The house at Cortona was simple, two storeyed, whitewashed within and then decorated by Fram’s mother, who had a gift for drawing that had won her a place, that she did not take up, at the Slade. The house smelt of woodsmoke, lemons and basil and was set amid olive groves. It had a particularly non-Italian garden because the whole family had that passion for flowers that may have come from living beside a desert in Karachi. Outside the house was a large Magnolia grandiflora, crinum lilies grew along the front and a catalpa shaded the terrace where, in good weather, we ate outside. Troughs of basil were everywhere and ‘Heavenly Blue’ morning glory twined around the kitchen door. The rose that changes in colour, Rosa chinensis mutabilis, grew around the front door. At Easter peonies we never identified, which had come from the villa below, would flower with pink heads considerably bigger than my own children’s. The bottom of the garden was hedged with a vine of that most fragrant and intoxicating grape the uva di fragola, the grape whose taste and scent is that of a strawberry and makes a wine that for some reason the European authorities disapprove of, so it is drunk in secret among friends. Rosemary and sage and all the herbs that flourish in dryness lent their oil to the air. By the well stood a fig tree and another deeper down the garden. At the side of the house was the kitchen garden, or orto.
The family who originally lived just below and later moved into the local town still came up to work for gli indiani on the hill. Franca, the wife, worked in the orto and as cook, and her husband Guido came and fixed emergencies such as wild boar in the garden or a plumbing disaster.
Negotiations between a Tuscan peasant and a fastidious Zoroastrian, as Fram’s mother Mehroo temperamentally as well as religiously was, were nothing like as difficult as they might have been had the two women not decided that they liked one another. Franca therefore simply fitted in with what she was told, that only napkins with a person’s initial on might be given to that person, that never must bedspreads be put on a bed with the foot part at the top, that all sudsing had to be done before all rinsing when washing up, and that the rinsing must be under flowing water, that dirty utensils must never be laid down on the side but on a dish and so on. Much of it was common sense and the rest she took as part of the charm of this little family who had decided for part of their year to move into the house that had proven such hard work for her own family.

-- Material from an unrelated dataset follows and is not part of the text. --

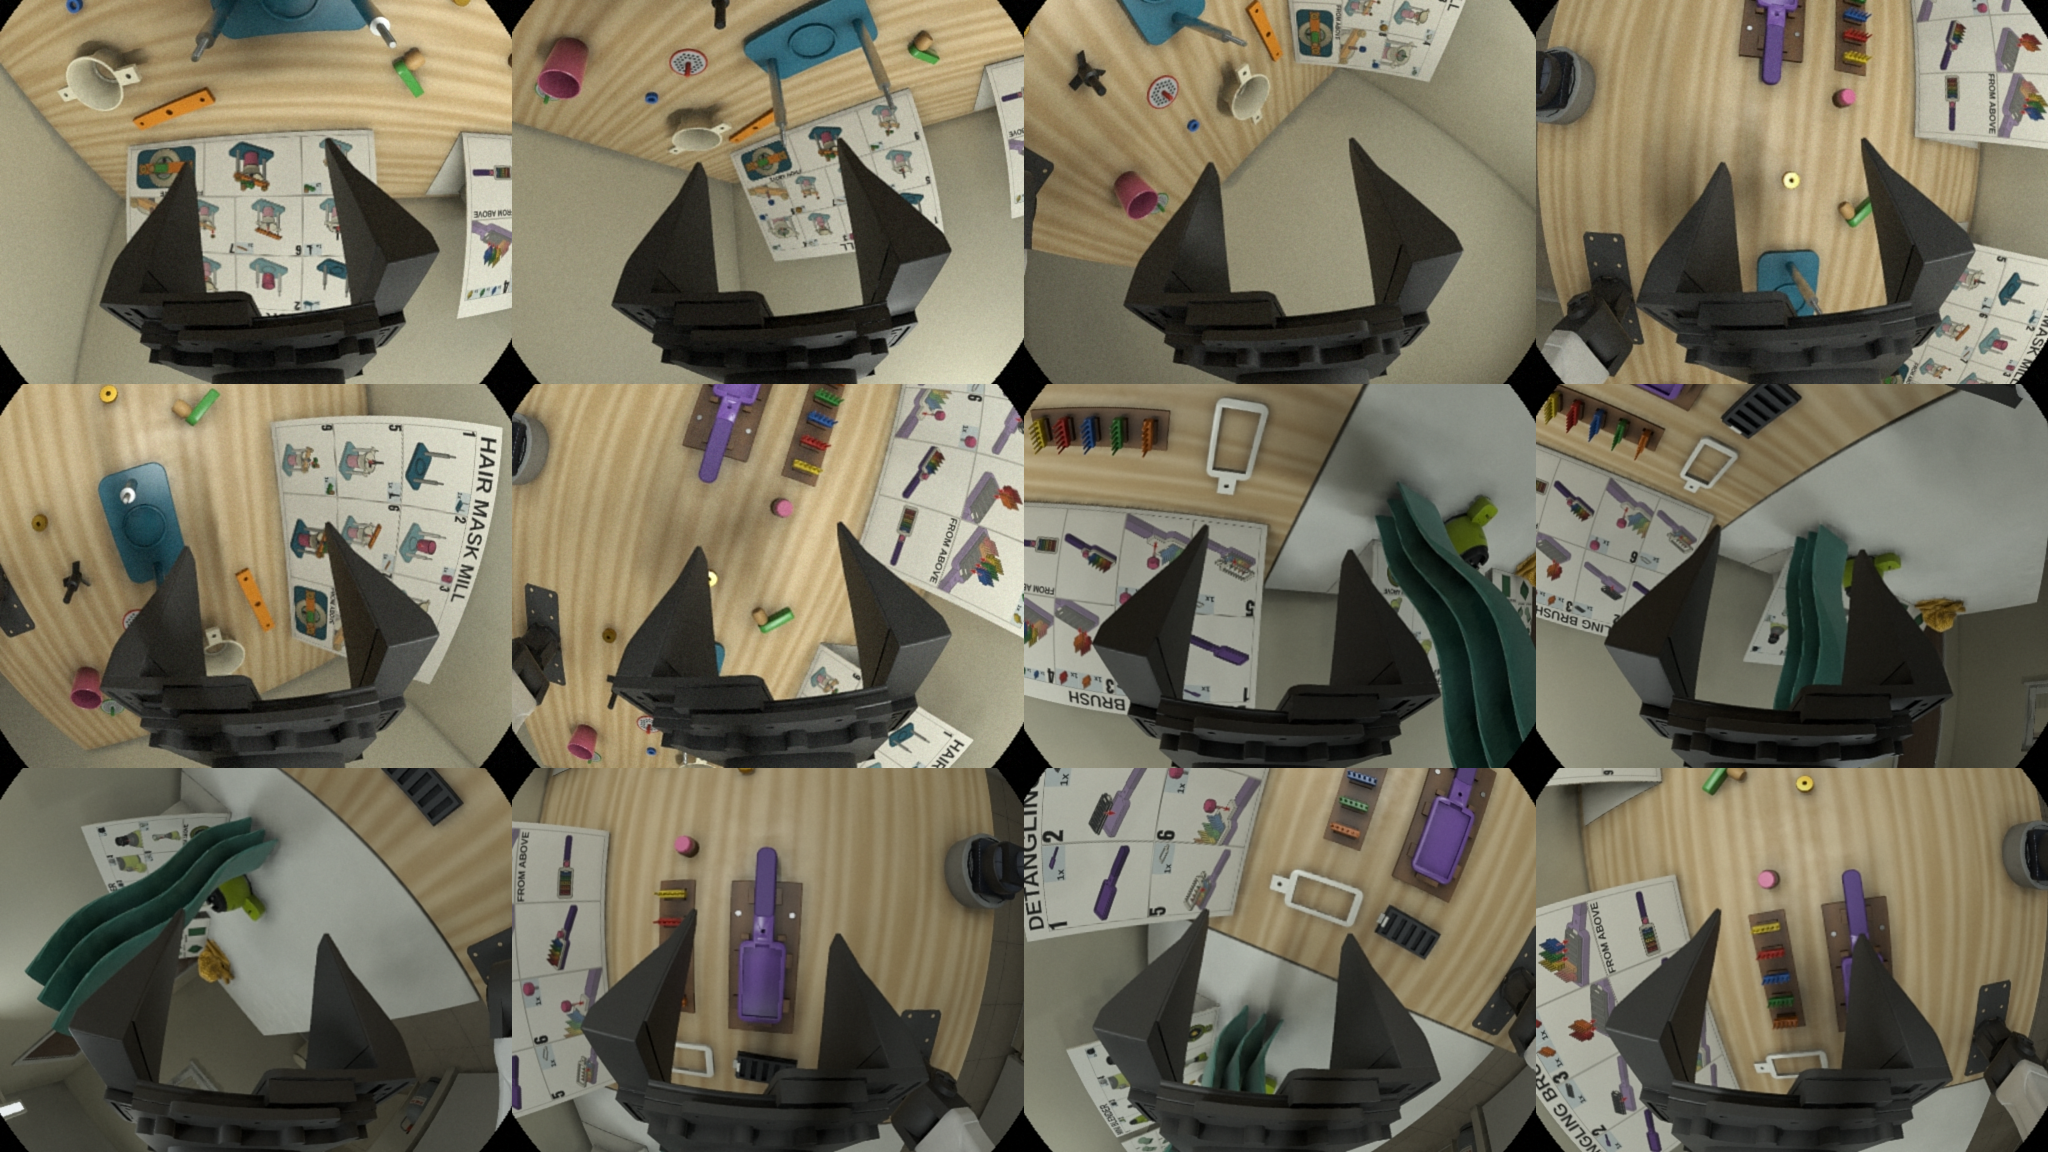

Out in the orto, copper sulphate was sprayed and dried to a high abstract blue on the tomatoes, grapes, aubergines, peppers and zucchini, whose flowers Franca would fry and scatter with salt.
To watch Fram’s mother cook was to watch an artist at work. Her fine, beautiful hands had nails like almonds with that natural line of white seen in some Madonnas. To take the bitterness from a cucumber, she would cut off the narrower end and – often gently telling one a story and meeting one’s eyes with her own – turn and turn and turn the cut piece of cucumber until it had drawn out all the bitter white milk. Then, and then only, would the cucumber be ready for peeling and for slicing into lenses as cool as ice for hot eyes, cut not with a mandolin but with a little knife. She did everything domestic beautifully so that it must have been, for her family, like living with a ballerina or an antelope, something incapable of ungrace or disgrace. She was lovely to behold. It was a quality that resided in tempo as much as in address and gave each act its own dignity. She made, rather than took, time.
When I read Edward Said’s autobiography, I was pierced by the similarity of his own relationship with his mother to that of Fram and Mehroo, though, unlike Fram, Said seemed to have established some wafer of air betwixt she who bore him and what he could bear.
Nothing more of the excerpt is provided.